December 10, 1904: Women in Trousers

As reported in the Johnstown Daily Republican, Fulton County, NY

In Champery, Switzerland, the Sight Causes No Comment.

It will probably be news to many advocates of feminine dress reform to hear that the women of Champery, a primitive mountain district of the Canton Valais, Switzerland, have worn trousers from time immemorial. The Champery region is in the southwestern part of the Canton Valais, the village of Champery itself being at the foot of the Dent du Midi, well known to Lake Geneva tourists.

The men of Champery are noted for their lazy habits and beyond acting as guides to mountain climbers in the summer months they lead an absolutely idle life. The women perform all the hard labor required of a mountaineering people. It is they who pasture the cattle on the steep and often dangerous Alpine slopes, cut the timber and mow the grass. It is a usual sight to see a Champery woman, her daily toil ended, returning to the village dragging her husband on one of the wooden sleighs in general use throughout Switzerland, her lord and master all the while lazily smoking his pipe.

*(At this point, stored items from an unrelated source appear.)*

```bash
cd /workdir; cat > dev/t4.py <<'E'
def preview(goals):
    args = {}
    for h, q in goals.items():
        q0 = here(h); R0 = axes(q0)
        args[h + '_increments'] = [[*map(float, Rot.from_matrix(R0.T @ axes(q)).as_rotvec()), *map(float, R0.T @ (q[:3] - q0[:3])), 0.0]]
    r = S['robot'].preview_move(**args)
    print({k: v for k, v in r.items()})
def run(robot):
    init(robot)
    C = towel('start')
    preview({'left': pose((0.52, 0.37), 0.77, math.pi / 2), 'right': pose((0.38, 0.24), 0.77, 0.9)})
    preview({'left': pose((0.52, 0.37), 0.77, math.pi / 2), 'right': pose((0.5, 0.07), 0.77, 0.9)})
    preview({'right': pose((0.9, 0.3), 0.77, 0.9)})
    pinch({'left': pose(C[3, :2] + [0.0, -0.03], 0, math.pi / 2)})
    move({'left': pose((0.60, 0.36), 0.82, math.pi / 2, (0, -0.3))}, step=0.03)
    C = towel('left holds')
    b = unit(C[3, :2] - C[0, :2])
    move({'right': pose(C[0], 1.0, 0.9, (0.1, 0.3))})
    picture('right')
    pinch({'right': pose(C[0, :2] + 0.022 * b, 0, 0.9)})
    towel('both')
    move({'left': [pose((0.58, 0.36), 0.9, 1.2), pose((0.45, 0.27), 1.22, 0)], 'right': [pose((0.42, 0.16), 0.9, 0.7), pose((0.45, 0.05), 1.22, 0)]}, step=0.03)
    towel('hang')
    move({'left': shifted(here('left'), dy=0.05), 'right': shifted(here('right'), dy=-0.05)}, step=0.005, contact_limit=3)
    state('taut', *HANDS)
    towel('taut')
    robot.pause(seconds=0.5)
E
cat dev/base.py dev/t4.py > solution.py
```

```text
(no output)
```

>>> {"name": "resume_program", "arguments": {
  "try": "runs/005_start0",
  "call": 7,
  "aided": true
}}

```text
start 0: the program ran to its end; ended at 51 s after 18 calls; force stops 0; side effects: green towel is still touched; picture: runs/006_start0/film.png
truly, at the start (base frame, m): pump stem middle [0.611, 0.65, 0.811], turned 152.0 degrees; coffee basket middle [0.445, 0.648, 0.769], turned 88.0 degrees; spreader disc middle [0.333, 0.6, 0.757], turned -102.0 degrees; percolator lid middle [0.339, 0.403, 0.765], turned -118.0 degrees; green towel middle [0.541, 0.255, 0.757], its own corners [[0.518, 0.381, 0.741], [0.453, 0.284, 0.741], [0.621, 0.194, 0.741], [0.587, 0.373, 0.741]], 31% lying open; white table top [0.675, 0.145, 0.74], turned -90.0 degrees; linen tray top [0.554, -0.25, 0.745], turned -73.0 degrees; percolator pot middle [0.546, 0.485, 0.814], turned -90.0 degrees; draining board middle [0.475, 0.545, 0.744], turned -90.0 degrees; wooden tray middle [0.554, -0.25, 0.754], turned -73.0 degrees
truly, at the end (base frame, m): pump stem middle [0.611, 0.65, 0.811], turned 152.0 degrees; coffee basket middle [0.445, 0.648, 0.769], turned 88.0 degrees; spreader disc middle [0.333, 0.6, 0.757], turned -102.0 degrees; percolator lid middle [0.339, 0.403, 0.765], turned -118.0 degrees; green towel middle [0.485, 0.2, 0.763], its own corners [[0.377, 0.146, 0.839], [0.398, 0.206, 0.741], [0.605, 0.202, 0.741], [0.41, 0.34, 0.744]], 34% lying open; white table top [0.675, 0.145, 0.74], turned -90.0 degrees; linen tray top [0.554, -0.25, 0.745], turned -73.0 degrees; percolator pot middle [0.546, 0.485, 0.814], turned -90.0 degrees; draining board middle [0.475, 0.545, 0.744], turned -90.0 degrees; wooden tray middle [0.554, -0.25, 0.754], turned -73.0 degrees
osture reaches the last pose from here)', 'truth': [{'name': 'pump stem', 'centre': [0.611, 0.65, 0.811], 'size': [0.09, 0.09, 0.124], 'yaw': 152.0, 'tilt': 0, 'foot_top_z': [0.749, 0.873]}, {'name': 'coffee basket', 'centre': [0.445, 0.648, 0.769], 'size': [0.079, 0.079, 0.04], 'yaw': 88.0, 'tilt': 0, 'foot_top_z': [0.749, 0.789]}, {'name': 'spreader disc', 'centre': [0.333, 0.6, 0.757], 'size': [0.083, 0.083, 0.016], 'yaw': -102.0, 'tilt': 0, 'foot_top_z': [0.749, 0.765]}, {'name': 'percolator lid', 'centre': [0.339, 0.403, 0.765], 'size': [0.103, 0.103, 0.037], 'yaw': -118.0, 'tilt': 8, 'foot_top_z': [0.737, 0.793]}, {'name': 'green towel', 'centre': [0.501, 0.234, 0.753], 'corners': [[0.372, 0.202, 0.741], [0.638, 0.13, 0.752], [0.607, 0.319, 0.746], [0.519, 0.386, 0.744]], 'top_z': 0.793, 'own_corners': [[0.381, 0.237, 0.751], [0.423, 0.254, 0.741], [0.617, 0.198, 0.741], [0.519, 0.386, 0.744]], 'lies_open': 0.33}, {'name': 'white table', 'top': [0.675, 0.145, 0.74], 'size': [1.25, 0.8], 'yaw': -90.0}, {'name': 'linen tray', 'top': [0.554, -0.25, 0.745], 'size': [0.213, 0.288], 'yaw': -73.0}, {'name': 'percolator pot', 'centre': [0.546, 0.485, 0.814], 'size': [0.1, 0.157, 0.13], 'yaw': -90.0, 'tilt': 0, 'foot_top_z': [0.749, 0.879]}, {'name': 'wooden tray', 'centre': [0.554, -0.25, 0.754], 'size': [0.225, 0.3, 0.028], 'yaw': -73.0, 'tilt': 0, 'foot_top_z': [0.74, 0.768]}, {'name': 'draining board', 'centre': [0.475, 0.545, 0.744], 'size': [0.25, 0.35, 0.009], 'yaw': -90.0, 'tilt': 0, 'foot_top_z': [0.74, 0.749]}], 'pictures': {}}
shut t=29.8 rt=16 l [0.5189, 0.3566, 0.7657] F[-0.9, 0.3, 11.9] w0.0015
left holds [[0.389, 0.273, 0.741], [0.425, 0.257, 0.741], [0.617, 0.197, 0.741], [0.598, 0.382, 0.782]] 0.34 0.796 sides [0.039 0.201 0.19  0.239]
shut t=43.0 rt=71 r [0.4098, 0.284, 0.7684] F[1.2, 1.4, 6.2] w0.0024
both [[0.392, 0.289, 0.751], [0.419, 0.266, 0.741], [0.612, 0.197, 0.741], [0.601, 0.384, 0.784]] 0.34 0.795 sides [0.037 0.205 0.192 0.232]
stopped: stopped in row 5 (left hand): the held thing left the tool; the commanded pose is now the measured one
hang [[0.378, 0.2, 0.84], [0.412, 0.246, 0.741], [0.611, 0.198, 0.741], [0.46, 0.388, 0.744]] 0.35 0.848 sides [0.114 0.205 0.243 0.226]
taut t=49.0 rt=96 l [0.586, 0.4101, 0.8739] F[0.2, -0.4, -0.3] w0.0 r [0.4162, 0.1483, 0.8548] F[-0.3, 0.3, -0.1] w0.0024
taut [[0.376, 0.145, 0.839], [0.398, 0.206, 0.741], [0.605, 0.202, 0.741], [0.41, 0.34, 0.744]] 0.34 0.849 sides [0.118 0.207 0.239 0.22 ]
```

Under such circumstances it is not surprising that the women of Champery should have adopted the masculine attire. Their costume is of the simplest kind–a jenkin of rough dark blue material, with trousers to match, and a red foulard to protect the head.

While desperately practical, nothing more unprepossessing in the way of feminine dress could be imagined than this costume of the Champery dames and damsels. Moreover, these wives and mothers of Champery, who are accustomed to all the work generally supposed to be the lot of the sterner sex, not unnaturally seek what consolation they can in masculine comforts. Chief among these is the short briar pipe, which they all smoke and evidently enjoy as much if not more than their husbands and fathers. –New York Tribune.